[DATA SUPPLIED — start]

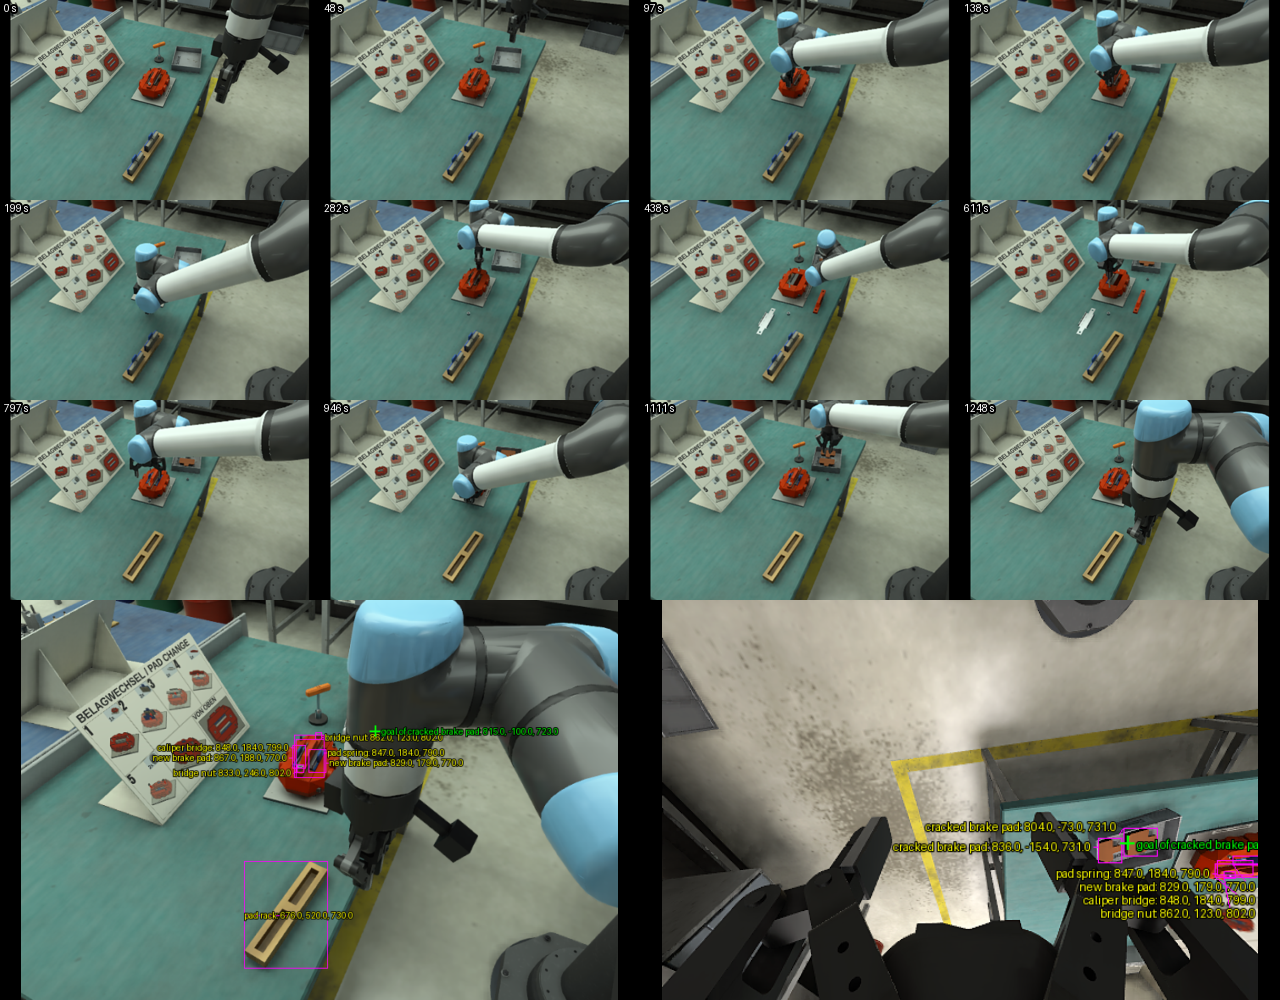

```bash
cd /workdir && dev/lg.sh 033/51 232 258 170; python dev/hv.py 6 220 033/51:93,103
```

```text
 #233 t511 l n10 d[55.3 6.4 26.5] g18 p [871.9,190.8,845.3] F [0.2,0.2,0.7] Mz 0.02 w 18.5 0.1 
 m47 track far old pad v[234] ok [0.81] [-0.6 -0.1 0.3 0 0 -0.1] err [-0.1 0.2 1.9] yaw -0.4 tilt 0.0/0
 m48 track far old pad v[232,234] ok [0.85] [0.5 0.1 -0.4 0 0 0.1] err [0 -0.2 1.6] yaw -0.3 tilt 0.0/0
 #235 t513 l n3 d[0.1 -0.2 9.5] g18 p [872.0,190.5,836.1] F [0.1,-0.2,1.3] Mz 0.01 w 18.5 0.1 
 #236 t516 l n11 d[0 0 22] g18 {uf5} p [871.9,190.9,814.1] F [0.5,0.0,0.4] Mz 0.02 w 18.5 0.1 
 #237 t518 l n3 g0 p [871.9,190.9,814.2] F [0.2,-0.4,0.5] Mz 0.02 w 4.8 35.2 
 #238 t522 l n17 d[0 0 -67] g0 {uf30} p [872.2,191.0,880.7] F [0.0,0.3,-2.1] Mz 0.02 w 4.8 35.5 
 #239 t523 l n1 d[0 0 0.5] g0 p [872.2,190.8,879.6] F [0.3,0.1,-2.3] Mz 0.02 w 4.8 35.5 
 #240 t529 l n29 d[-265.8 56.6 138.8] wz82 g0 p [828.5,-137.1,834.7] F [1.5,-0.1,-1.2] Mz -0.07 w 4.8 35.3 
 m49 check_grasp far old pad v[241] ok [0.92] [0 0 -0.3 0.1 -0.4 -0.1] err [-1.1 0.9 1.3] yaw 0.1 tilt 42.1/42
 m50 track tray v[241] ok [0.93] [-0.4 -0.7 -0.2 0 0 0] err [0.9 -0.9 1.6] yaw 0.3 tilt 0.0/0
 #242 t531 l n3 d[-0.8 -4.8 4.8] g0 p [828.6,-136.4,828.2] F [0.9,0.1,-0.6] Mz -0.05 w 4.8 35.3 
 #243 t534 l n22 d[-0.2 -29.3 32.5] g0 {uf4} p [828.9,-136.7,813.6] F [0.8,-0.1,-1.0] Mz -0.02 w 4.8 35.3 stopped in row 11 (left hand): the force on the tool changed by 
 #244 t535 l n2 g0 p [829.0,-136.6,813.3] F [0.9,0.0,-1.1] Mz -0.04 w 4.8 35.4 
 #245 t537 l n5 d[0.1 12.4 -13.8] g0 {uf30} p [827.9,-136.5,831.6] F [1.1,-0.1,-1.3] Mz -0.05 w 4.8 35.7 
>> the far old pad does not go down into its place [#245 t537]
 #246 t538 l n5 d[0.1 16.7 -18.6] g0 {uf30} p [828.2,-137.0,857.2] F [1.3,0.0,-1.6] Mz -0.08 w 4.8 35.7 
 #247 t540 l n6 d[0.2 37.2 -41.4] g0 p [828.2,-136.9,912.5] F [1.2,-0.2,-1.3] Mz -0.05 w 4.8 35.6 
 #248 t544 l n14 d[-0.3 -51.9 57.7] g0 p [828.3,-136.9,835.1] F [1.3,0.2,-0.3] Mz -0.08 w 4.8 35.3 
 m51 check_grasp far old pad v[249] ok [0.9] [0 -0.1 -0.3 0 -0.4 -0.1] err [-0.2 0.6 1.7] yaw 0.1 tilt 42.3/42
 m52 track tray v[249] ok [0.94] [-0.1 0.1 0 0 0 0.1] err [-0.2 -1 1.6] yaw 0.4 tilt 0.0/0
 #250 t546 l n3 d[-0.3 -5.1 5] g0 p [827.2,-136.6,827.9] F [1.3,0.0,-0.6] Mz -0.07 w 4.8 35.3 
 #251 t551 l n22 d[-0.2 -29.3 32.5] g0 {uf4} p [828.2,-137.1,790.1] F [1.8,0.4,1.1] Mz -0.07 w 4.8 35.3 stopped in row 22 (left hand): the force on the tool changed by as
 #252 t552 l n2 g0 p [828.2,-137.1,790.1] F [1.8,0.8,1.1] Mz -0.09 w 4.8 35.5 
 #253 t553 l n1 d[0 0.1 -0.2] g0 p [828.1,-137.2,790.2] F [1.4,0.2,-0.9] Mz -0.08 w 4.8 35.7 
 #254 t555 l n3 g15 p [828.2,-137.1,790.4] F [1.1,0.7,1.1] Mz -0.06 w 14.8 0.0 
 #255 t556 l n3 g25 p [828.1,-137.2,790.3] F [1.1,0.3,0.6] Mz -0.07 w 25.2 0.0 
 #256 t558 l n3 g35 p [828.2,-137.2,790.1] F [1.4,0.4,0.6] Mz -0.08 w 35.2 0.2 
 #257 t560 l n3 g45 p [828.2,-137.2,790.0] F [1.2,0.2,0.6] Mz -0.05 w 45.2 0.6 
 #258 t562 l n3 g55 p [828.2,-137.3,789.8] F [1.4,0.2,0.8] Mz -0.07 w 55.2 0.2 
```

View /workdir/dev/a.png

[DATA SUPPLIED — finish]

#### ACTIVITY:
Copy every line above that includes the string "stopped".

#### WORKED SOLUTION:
 #243 t534 l n22 d[-0.2 -29.3 32.5] g0 {uf4} p [828.9,-136.7,813.6] F [0.8,-0.1,-1.0] Mz -0.02 w 4.8 35.3 stopped in row 11 (left hand): the force on the tool changed by 
 #251 t551 l n22 d[-0.2 -29.3 32.5] g0 {uf4} p [828.2,-137.1,790.1] F [1.8,0.4,1.1] Mz -0.07 w 4.8 35.3 stopped in row 22 (left hand): the force on the tool changed by as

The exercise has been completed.